There is an African proverb that states, “If you want to go fast, go alone. If you want to go far, go together.” Your giving efforts will be much more effective if it is as a team – a family, a group of friends, a school group, or an existing nonprofit. Look for people with common interests for the causes you care about and form or join a team to address those causes.

6. Give Each Person a Specific Role
 

We’ve all been involved in those service projects where a bunch of people show up and everyone is told to do something stupid – like to vaguely help out. I, for instance, once volunteered to help feed the homeless, but so many people showed up that there were five volunteers for every soup ladle and I spent the whole time staring at others ladling soup. If you want to get someone involved at a deeper level, they need to feel like they are making a difference and not just a redundant “token” who doesn’t matter. Emphasize their role and how important it is to the success of the philanthropic mission.

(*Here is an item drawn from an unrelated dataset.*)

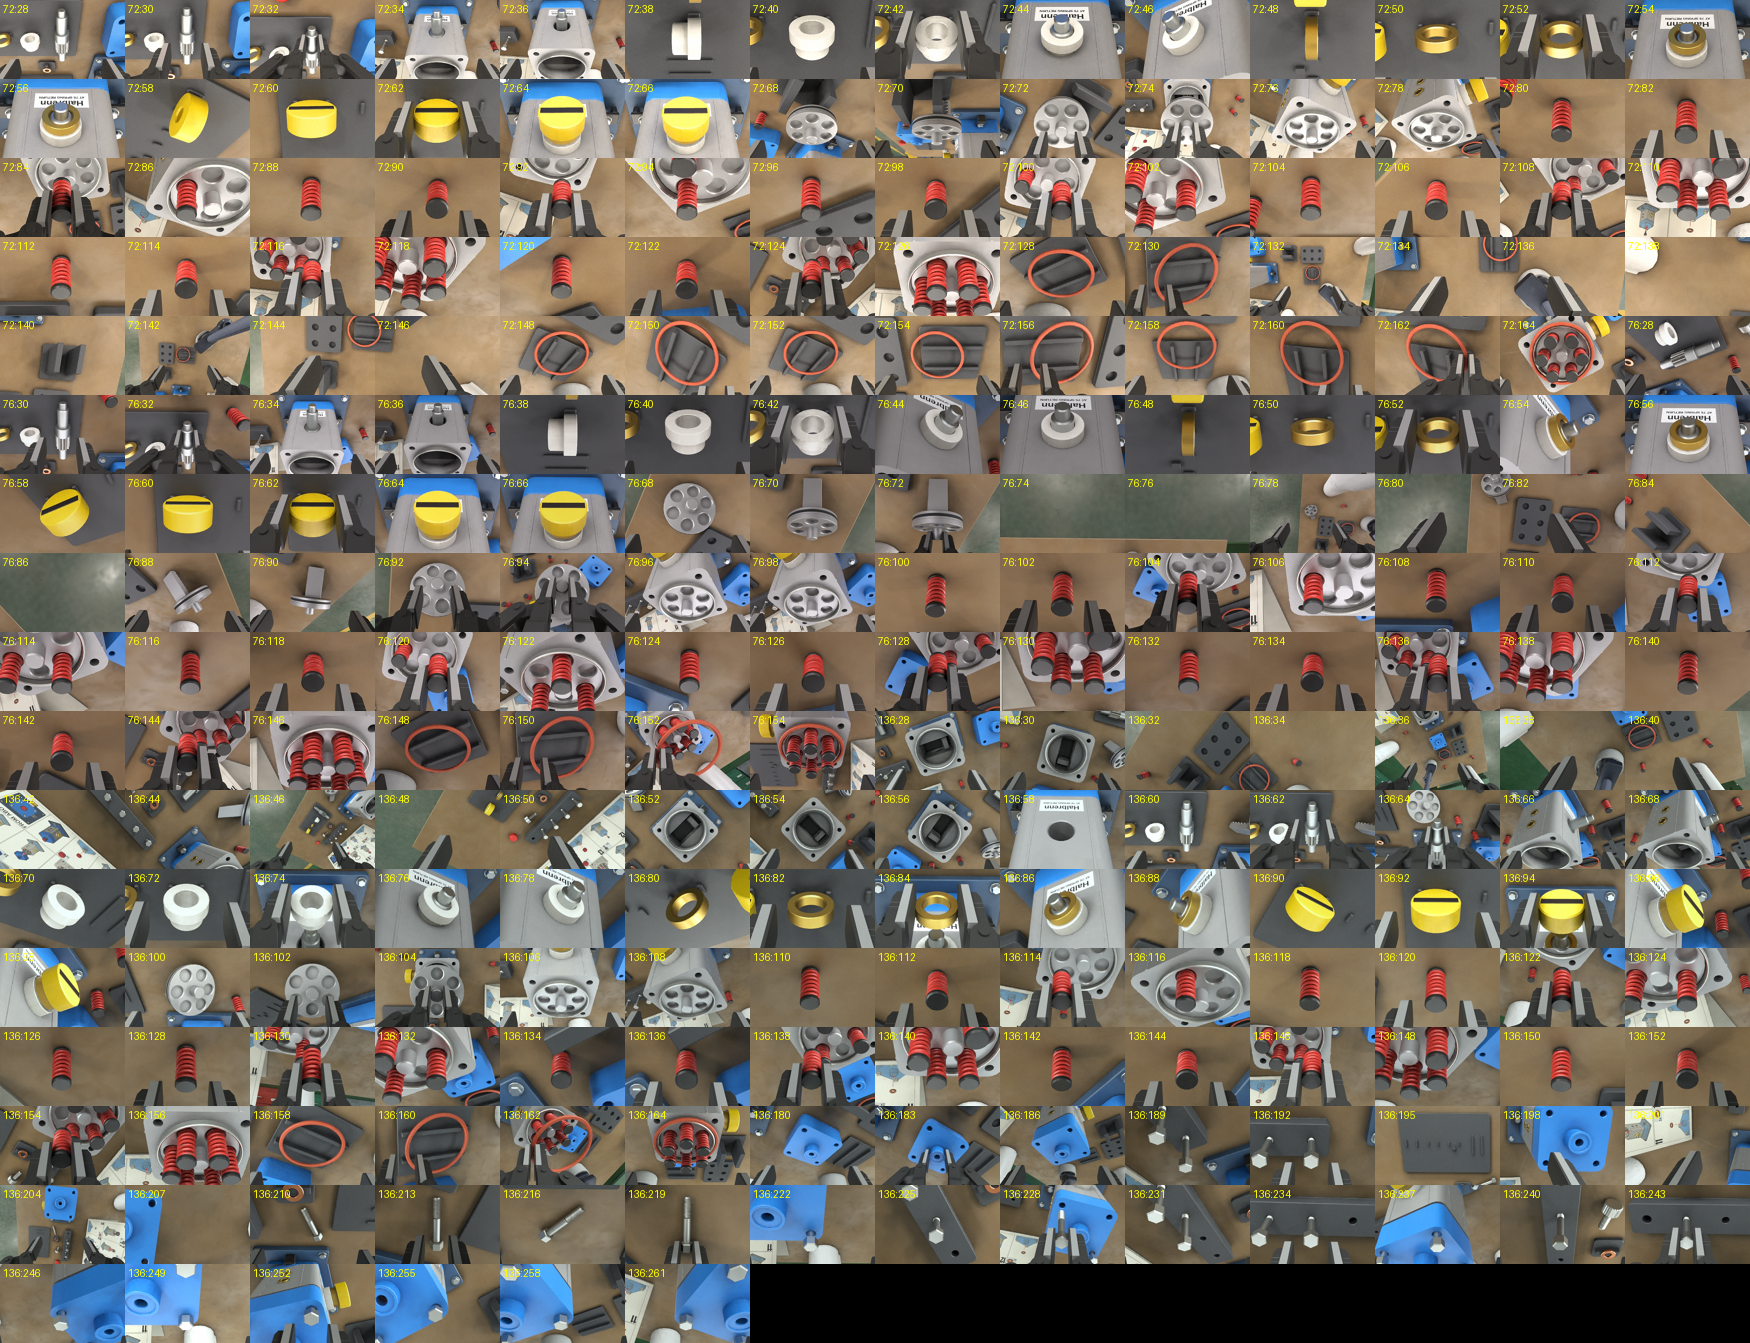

7. Document the Experience
 

Encourage them to keep a journal or write about their experiences online. Memories fade quickly and writing it down keeps the passion alive and also serves as an inspiration for others. The more collaborative you can be, the better. Get the team together and have them share their most memorable experiences and what meaning it had for them. Knowing the right questions to ask is a huge help in prompting quality answers. Ask things like, “What was the most meaningful thing that happened during the event?” or “How could we improve our efforts?” or “What did we do right?”

The Give Give Give Generation
 

With the right tools and resources, “narcissistic” kids can become unbelievably caring. The younger you can start, the better. When kids see adults giving of their time and talents to others and can personally experience the passion of contributing to something beyond themselves, it seeps into their psyche. And, in time, the focus on self begins to give way to a greater form of satisfaction.